Starting with Egyptian papyri, Trunkey touched on Greek misconceptions (such as the simple experiment "proving" that tourniquets make you bleed more) before discussing the development of trauma care by the Romans. Galen, who became surgeon to the gladiators when he was 28 years old, was the first to suture tendons and muscle; however, he does not seem to have developed any conception of shock as a medical condition. He did develop a method of ligating vessels, a vast improvement over earlier treatments such as fig juice (Iliad), decoction of pepper (Chou Li), or packing the wound with vinegar-soaked lint (Celsus). Cautery was the treatment of choice during most of the Middle Ages, until Ambroise Pare resurrected ligation in his work during the Renaissance. Dominique Larrey elevated ligature to an art: it is said that he was able to amputate a leg and ligate all the associated vessels in one and a half minutes (as Napoleon's surgeon, he had a lot of opportunities to practice).

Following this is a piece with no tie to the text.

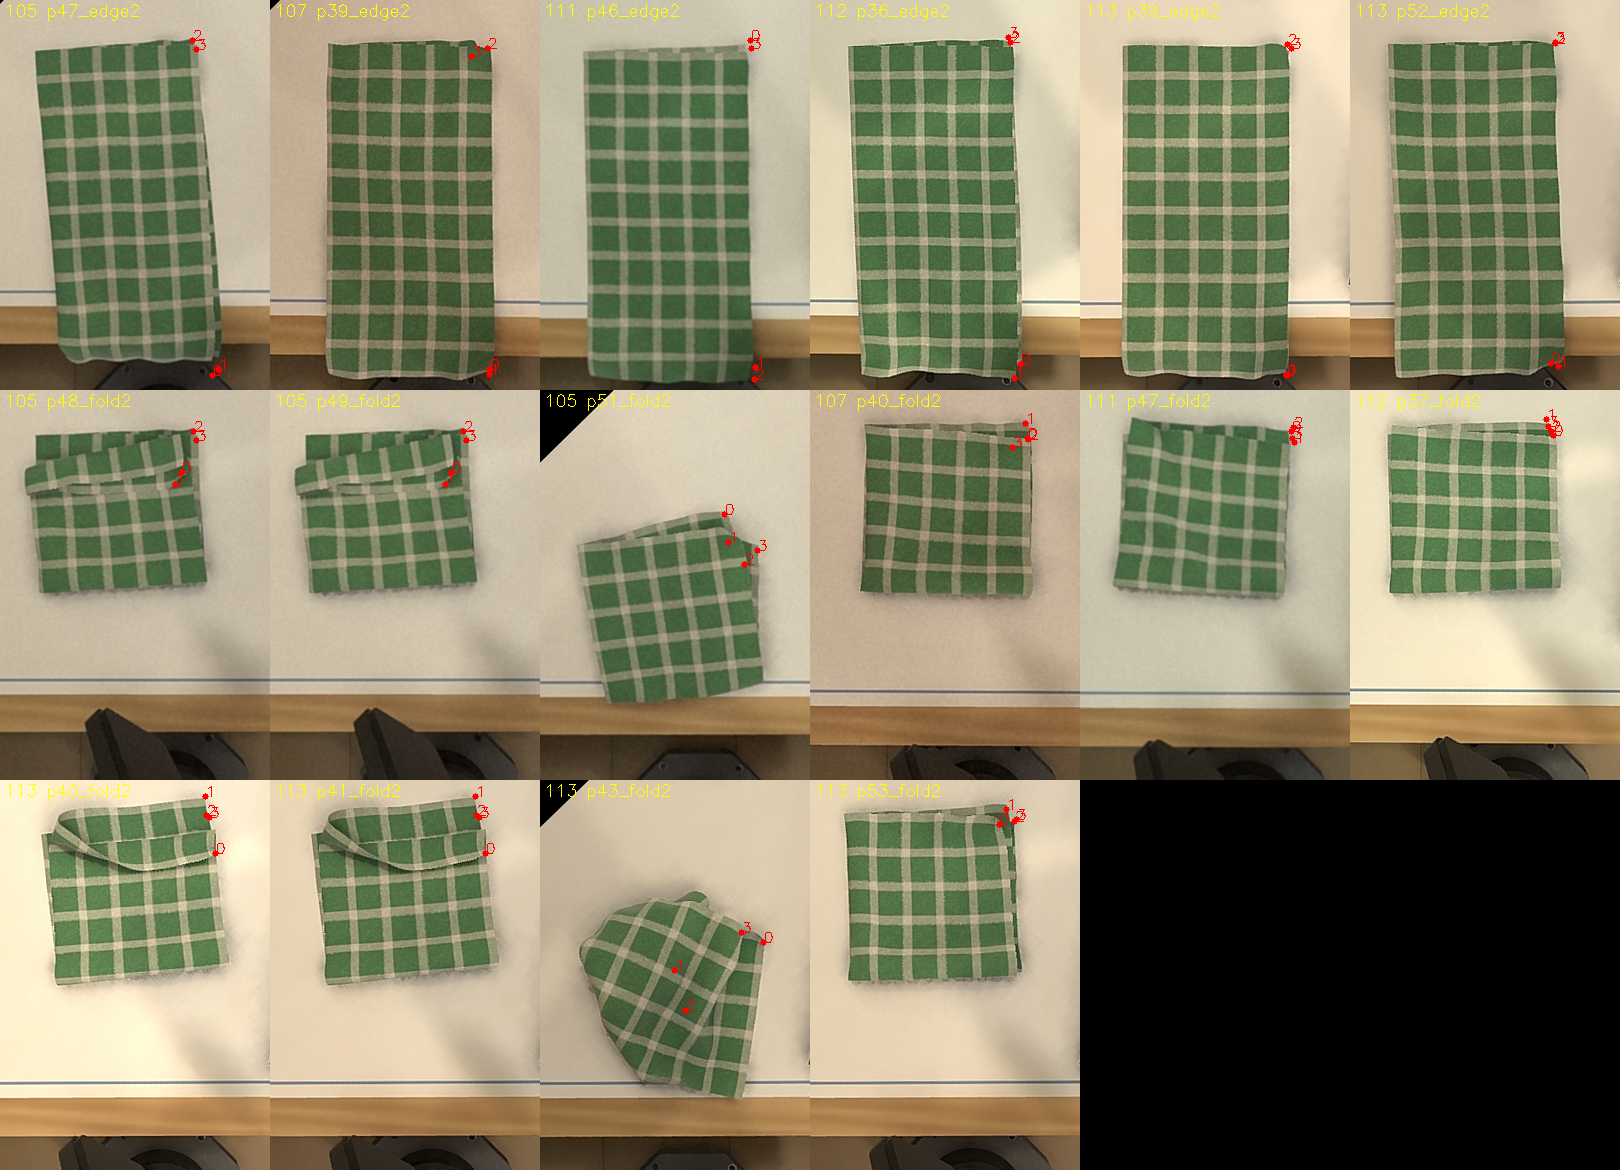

It wasn't until the mid-1800s that surgeons began to conceive of shock as a specific condition. Some of the early definitions were less than precise:
Shock is "a momentary pause in the act of death."--John Collins Warren
"Shock is the manifestation of the rude unhinging of the machinery of life."--Samuel Gross
In 1923, Walter Cannon published Traumatic Shock, the first work to adequately describe the condition. Cannon had spent three months observing wound treatment at Casualty Clearing Station No. 33 in France during World War I, and had compiled data on the various categories and stages of shock. According to Trunkey, most subsequent research on shock has shown Cannon's theories to be correct--and that, to this day, physicians and surgeons are ignoring this historical work. He wound up his talk with a slide from the ATLS on "Recognition of Shock State"--proceeding to discount four of the six listed indicators as either difficult to measure or actually misleading.
The lesson for the day: those who choose to ignore history do so at their own (and others') peril.